Lawmakers do some pretty wretched things when they think nobody’s paying attention. They’re not (usually) evil, but they are human.

It could be that, in a government of the people, by the people and for the people, we’re just getting what we deserve.

But I think we can do better.

So, tonight, neither politics nor kale might be what you’d like for dinner.

But, maybe, in honor of Sunshine Week, you could try putting some on your plate anyway.

Contact Kirsten Adshead at [email protected].


Kirsten formerly served as staff reporter for Watchdog.org.

  • Iamacitizen2

    Well interesting article to say the least LOLOL. After the last election Nov 8th, 2013 I saw democracy in full steam ahead, or was it just DEMO CRATS? Yeah right!!! NOT with democratic volunteers stuffing the ballot boxes 4, 5 or 6 times in numerous states that they are just now starting to files charges against Democratic voters. Gosh and one of them worked as a Poll person in Ohio, go figure. And, how about those digital voting machines converting Mitt Romney votes to O??? Oh, you think possibly it was a software glitch? Well how about the guy that walked around those machines with his cell phone and he was re-programing those machines to take ALL votes entered for both candidates to only default to O’s votes (per you tube video). Talk about people staying up all night working on scheme’s to “fix” the votes as we the people sleep. Wow I thought this article was so lopsided and filled with half truths or less, but what else can one expect when the votes were already in before the voting started???
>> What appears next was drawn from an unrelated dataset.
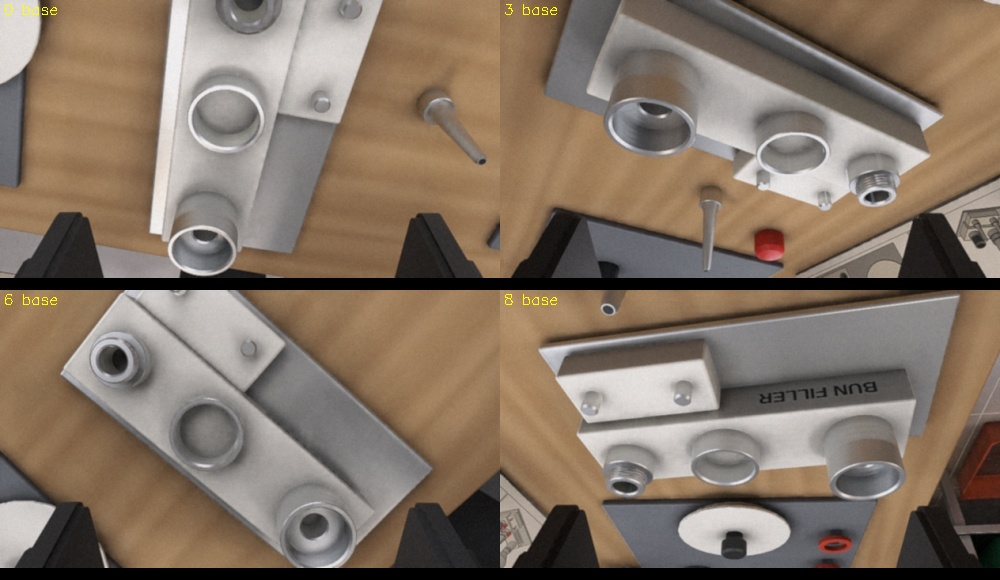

    Talk about the “lack of sunshine” nationwide or is it the lack of honesty and one sided news, or no honest news being reported at all? As that old saying goes: you can fool some of the people some of the time….BUT not ALL of the people ALL of the time. Good luck with that. God bless. No fool here.

  • Jack Lohman

    Yea, yea!!! 100% of the Dems are bad people and 100% of the R’s are good. No shenanigans on the R side, for sure.

    Or not. With all of the technology we “could have” an honest voting system, but BOTH SIDES do not want to lose their finagling advantage.

  • Jack Lohman, all the technology in the world won’t help if you ignore voter fraud. Something as simple as requiring a voter to present proof of identity would stop it. But who stands in the way of that simple reform? It sure as H isn’t the Rs.

  • Dear Kirsten Adshead perhaps you don’t understand the concept of representative democracy? Do you understand why we have districts? Do you understand how the math works when you have a few districts which lean heavily to one side and many more districts with a smaller tilt the other direction? Do you want to deny me a voice at the table because I happen to live in one of those flyover country districts? To claim that this is ruining democracy is absurd. It is working as designed to give all citizens their rights. Even when you stamp your feet and throw a hissy fit.

  • Jack Lohman

    I’ve lived in WI for over 40 years and am appalled that I never have to show ID to vote. But both R’s and D’s are guilty of not fixing the system (and both have been caught in frauds). How about getting picture ID’s at nearby banks and pharmacies? And, does Walker’s manipulation of redistricting count?

  • Jack Lohman

    Yea, it works, until you run into Walker’s manipulation of the redistricting, then all districts look Red. And oblong and cut up. But what the hell; life was never fair.

  • Here Jack, have a dollar, perhaps you can buy a clue. In Wisconsin the drawing of congressional districts is done by the Legislature. You know? The part of the government that Walker doesn’t run. But you keep blaming Walker for every little thing because it shows how little you know.